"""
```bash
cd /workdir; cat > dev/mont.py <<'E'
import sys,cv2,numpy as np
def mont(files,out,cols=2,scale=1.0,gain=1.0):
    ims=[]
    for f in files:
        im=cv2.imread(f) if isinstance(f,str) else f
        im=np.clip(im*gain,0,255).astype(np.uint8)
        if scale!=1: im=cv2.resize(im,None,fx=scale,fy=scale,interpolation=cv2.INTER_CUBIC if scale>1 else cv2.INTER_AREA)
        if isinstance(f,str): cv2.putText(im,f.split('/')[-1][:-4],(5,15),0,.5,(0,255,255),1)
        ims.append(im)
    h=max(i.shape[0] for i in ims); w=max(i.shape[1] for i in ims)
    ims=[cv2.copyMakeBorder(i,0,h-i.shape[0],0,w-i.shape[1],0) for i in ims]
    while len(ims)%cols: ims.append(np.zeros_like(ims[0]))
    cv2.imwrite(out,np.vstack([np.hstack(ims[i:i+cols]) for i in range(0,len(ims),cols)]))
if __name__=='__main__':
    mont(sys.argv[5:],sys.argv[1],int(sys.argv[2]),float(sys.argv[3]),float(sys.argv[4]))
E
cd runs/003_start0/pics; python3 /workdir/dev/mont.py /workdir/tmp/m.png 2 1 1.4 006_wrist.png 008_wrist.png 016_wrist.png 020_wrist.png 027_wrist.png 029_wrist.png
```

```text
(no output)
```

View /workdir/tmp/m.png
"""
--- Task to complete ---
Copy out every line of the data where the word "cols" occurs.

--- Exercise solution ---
def mont(files,out,cols=2,scale=1.0,gain=1.0):
    while len(ims)%cols: ims.append(np.zeros_like(ims[0]))
    cv2.imwrite(out,np.vstack([np.hstack(ims[i:i+cols]) for i in range(0,len(ims),cols)]))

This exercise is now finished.